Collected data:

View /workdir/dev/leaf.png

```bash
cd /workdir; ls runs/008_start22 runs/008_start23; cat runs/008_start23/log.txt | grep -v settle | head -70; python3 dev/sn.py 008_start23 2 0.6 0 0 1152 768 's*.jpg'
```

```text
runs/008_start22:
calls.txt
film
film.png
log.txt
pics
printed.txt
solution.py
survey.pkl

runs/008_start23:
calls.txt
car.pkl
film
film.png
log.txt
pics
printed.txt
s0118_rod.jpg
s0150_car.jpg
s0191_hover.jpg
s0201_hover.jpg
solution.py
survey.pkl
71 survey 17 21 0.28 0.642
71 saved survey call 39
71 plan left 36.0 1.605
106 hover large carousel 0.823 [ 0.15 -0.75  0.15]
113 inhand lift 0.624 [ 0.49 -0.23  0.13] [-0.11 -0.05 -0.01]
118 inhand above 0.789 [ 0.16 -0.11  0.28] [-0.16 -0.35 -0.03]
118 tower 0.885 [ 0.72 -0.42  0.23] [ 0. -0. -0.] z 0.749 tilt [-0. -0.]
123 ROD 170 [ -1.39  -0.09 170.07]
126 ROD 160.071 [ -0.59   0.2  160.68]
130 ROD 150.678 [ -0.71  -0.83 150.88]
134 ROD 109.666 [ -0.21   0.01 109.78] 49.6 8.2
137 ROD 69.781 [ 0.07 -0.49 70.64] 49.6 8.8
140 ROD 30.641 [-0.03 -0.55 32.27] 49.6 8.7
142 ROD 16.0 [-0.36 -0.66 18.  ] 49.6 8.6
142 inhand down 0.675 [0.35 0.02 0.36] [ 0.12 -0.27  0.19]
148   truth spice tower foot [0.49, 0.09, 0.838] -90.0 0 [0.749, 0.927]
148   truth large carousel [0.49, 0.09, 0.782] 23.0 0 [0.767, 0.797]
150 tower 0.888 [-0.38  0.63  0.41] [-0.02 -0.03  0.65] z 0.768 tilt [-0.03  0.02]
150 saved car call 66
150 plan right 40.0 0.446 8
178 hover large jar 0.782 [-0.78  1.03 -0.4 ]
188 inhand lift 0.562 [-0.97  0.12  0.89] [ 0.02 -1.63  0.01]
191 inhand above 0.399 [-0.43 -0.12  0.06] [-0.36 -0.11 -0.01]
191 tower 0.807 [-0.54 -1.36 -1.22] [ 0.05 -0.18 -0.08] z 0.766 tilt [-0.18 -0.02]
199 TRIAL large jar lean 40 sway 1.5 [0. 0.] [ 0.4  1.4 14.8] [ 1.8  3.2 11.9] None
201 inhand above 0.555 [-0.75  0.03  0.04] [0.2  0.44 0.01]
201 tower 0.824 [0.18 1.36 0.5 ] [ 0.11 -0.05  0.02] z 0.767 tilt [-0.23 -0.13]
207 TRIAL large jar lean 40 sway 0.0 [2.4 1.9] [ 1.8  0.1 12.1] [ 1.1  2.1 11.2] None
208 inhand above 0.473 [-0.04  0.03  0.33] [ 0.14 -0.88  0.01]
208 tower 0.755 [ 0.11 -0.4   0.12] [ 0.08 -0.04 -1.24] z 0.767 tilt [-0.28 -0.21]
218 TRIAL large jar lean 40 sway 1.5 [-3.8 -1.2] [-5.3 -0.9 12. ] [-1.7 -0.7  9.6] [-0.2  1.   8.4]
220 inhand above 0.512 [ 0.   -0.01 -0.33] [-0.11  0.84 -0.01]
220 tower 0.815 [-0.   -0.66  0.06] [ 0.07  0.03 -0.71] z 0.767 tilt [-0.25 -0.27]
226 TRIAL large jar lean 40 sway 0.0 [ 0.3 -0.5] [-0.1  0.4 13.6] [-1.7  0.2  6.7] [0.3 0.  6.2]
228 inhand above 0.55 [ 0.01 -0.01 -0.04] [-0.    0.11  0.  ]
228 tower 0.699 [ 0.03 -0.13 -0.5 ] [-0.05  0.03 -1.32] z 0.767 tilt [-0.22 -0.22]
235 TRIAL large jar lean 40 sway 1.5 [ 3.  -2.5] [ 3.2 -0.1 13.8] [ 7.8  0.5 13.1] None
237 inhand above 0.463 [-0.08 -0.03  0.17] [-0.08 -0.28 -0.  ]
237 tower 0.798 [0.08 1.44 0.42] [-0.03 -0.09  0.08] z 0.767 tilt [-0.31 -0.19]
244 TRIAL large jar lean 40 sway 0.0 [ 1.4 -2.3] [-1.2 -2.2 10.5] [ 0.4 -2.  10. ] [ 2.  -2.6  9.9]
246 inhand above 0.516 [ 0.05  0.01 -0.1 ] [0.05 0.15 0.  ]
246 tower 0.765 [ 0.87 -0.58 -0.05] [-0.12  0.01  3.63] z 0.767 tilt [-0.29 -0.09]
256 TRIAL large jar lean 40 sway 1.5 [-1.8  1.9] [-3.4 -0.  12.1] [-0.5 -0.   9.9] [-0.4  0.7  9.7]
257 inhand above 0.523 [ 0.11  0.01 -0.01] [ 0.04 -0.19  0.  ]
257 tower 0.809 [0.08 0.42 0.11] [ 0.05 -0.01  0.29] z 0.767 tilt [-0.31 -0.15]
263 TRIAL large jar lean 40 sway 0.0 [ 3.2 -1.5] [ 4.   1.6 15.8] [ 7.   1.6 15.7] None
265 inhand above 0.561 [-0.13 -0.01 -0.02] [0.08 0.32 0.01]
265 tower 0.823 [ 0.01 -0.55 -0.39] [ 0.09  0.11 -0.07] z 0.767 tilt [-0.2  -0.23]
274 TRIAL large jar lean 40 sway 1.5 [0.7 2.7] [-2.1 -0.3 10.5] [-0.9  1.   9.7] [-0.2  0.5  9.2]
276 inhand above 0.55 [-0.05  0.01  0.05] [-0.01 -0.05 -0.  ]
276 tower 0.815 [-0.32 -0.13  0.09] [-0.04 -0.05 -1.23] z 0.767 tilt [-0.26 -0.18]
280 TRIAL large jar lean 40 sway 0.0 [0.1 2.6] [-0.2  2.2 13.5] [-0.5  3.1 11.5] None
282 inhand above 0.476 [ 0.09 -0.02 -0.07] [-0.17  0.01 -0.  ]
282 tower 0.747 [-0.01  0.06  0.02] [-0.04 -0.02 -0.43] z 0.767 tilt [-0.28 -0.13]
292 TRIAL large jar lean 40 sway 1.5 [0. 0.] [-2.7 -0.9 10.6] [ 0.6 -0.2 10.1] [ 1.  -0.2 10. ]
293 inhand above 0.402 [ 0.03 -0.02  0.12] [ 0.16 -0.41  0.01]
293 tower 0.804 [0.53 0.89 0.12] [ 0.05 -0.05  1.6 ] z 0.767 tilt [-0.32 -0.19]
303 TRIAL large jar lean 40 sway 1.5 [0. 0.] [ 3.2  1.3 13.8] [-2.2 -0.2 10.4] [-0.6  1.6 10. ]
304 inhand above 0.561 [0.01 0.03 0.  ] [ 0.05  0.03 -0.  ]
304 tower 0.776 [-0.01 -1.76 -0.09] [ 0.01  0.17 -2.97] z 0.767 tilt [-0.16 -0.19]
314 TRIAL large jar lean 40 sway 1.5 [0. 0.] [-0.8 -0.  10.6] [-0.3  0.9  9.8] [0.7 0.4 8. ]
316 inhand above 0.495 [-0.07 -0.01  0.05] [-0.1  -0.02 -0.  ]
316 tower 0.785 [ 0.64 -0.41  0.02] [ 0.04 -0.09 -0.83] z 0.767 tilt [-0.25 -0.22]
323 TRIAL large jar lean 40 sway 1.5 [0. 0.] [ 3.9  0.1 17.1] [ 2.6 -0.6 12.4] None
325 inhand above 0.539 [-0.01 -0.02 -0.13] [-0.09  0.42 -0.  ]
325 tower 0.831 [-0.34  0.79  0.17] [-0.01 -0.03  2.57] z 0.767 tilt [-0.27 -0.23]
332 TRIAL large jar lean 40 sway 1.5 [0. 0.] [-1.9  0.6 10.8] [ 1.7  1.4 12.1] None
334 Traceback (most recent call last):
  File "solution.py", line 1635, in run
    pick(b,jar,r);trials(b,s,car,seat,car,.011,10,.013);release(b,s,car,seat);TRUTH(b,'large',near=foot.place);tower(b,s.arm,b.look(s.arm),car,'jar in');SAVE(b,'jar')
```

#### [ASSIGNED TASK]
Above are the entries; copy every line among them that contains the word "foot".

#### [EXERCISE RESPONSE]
148   truth spice tower foot [0.49, 0.09, 0.838] -90.0 0 [0.749, 0.927]
    pick(b,jar,r);trials(b,s,car,seat,car,.011,10,.013);release(b,s,car,seat);TRUTH(b,'large',near=foot.place);tower(b,s.arm,b.look(s.arm),car,'jar in');SAVE(b,'jar')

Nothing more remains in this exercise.